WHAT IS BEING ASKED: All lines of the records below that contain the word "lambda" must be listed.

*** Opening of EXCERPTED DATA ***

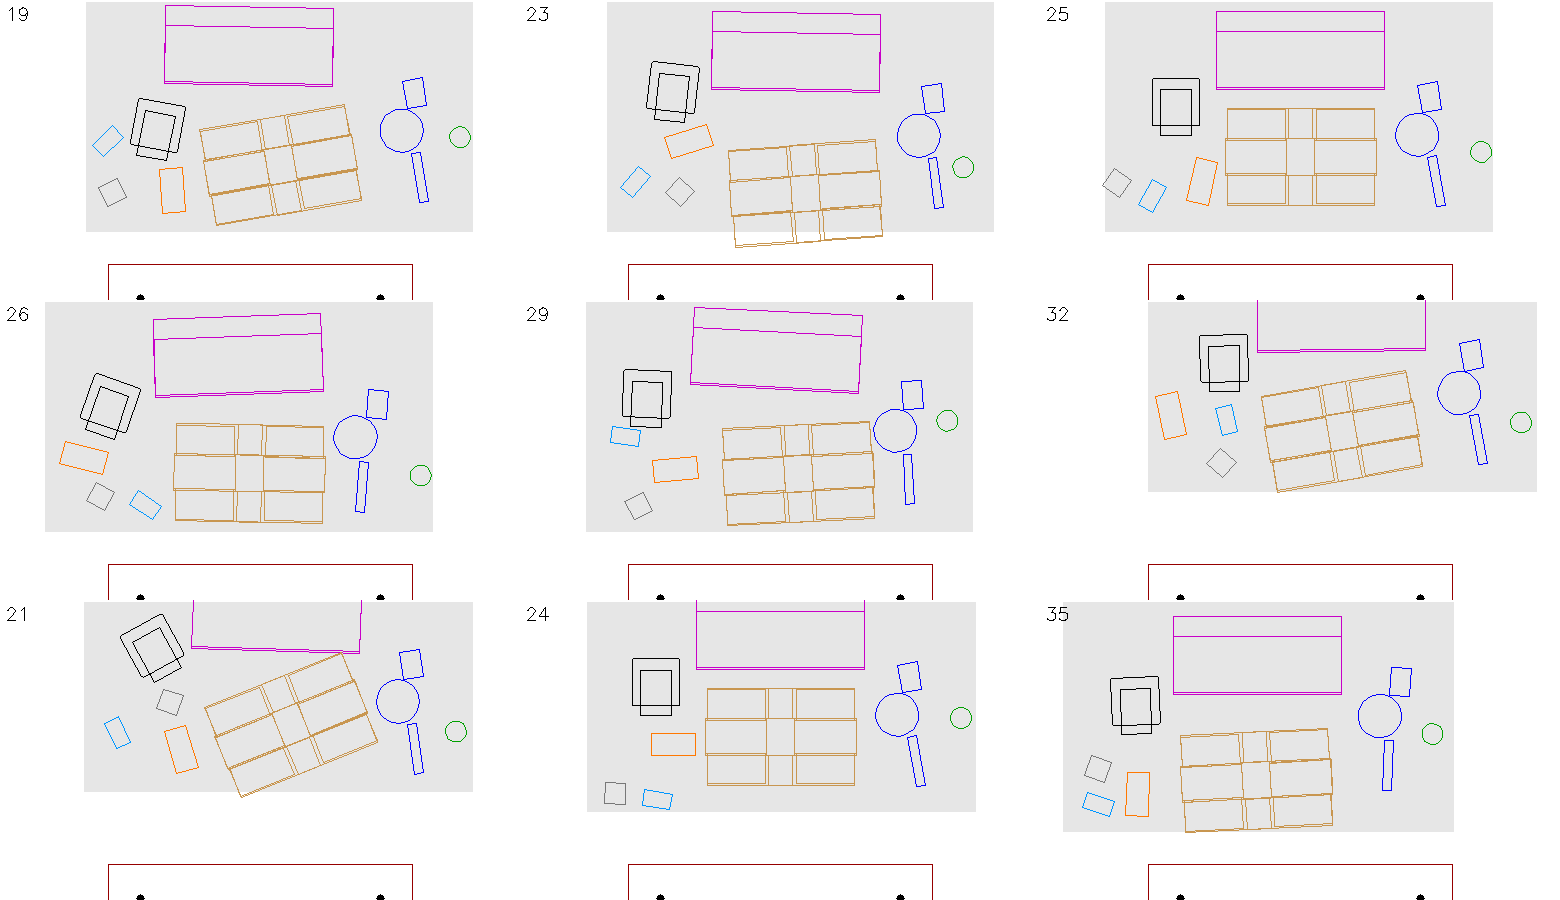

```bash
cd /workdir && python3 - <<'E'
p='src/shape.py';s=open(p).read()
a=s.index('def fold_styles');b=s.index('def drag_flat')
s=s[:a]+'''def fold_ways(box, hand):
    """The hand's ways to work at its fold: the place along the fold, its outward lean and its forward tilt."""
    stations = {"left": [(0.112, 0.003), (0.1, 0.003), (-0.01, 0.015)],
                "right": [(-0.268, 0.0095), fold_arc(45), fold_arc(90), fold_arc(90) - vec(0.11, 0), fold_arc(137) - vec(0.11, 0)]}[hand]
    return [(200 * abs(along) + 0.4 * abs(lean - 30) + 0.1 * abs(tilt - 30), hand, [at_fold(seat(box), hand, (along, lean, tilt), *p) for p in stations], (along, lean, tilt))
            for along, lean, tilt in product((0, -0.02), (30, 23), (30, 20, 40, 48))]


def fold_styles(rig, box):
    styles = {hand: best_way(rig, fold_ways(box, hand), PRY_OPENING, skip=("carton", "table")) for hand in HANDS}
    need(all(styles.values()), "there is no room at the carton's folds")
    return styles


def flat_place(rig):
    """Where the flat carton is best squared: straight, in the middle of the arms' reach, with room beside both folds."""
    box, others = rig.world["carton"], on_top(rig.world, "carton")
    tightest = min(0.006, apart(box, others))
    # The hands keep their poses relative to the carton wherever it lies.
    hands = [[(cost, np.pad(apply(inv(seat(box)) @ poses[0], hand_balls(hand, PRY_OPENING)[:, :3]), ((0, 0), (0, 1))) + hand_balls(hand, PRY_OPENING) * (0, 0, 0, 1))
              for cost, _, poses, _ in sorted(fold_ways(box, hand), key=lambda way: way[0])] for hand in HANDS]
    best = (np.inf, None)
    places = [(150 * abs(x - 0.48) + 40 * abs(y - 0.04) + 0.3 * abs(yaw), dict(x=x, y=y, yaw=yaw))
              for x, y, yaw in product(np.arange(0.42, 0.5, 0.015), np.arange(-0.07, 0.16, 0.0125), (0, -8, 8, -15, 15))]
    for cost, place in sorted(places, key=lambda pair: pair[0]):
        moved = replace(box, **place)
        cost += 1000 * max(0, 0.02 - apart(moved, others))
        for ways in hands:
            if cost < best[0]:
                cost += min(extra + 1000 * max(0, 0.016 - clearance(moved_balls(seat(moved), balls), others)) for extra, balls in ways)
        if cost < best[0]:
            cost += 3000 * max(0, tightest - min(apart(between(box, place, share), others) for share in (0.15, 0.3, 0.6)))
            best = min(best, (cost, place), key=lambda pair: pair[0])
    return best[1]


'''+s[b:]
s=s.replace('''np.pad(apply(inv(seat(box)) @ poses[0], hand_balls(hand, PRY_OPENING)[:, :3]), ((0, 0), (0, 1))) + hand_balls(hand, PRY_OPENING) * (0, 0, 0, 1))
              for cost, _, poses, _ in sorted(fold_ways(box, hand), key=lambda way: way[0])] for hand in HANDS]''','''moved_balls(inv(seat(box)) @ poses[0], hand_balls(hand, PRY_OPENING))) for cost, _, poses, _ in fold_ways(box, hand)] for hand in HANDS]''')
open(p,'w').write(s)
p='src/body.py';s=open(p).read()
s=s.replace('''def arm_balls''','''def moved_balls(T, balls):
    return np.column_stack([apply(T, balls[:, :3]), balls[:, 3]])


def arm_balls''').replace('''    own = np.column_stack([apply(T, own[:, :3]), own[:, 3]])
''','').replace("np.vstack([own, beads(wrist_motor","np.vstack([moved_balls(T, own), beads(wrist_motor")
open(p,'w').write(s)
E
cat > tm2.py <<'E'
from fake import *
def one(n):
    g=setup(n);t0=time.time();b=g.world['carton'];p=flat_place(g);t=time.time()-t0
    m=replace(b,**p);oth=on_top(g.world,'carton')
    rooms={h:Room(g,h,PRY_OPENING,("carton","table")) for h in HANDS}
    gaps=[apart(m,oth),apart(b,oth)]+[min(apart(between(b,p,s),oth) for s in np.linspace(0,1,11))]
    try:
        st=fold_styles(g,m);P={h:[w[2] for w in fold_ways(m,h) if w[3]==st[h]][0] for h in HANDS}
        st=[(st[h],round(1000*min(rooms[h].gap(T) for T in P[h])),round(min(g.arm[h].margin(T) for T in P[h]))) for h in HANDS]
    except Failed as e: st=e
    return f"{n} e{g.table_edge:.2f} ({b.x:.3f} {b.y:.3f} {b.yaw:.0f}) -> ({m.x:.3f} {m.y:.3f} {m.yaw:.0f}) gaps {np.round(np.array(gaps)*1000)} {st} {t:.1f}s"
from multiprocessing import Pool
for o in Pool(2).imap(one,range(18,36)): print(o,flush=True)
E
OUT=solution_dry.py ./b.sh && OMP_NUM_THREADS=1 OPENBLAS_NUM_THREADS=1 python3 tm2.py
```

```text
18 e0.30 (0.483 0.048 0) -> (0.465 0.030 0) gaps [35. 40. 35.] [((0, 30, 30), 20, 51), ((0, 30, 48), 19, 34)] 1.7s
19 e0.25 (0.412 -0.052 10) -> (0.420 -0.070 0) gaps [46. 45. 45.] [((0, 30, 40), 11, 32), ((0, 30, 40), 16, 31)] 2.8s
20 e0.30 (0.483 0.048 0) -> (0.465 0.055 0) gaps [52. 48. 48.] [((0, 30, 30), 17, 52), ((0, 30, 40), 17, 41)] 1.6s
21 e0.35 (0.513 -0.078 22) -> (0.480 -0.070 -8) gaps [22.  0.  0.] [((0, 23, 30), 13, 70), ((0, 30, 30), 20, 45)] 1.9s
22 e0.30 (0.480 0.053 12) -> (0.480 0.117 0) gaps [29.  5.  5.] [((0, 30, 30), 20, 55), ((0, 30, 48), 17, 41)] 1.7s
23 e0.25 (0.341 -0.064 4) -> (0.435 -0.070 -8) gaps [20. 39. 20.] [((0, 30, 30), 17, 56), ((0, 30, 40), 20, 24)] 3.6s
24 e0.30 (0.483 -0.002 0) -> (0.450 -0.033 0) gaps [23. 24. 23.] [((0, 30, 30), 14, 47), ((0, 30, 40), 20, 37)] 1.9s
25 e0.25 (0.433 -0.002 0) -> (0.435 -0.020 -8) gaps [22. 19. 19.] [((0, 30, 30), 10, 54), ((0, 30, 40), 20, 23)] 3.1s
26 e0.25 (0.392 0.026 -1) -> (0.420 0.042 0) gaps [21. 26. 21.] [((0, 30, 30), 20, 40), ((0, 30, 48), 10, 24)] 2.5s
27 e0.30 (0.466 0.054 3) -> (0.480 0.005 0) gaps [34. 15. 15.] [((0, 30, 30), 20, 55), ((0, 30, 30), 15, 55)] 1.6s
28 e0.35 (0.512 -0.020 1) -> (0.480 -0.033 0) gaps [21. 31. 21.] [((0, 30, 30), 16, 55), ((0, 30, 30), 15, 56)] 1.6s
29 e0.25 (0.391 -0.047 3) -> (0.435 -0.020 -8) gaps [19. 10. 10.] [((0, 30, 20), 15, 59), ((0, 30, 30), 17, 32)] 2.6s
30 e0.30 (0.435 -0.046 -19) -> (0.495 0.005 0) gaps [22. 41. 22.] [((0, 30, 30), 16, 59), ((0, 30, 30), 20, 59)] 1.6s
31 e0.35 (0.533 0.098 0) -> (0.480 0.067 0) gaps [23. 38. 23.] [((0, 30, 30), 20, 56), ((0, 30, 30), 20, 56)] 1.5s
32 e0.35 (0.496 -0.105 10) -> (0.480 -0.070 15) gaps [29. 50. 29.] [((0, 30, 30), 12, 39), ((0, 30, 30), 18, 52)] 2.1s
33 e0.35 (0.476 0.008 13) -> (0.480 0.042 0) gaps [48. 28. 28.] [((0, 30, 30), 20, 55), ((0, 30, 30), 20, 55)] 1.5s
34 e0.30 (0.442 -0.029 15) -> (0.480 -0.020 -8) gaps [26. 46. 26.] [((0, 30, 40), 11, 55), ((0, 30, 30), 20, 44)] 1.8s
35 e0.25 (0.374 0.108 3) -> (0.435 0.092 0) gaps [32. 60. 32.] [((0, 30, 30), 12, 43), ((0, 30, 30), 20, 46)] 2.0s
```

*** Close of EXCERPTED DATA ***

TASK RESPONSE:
              for cost, _, poses, _ in sorted(fold_ways(box, hand), key=lambda way: way[0])] for hand in HANDS]
    for cost, place in sorted(places, key=lambda pair: pair[0]):
            best = min(best, (cost, place), key=lambda pair: pair[0])
              for cost, _, poses, _ in sorted(fold_ways(box, hand), key=lambda way: way[0])] for hand in HANDS]''','''moved_balls(inv(seat(box)) @ poses[0], hand_balls(hand, PRY_OPENING))) for cost, _, poses, _ in fold_ways(box, hand)] for hand in HANDS]''')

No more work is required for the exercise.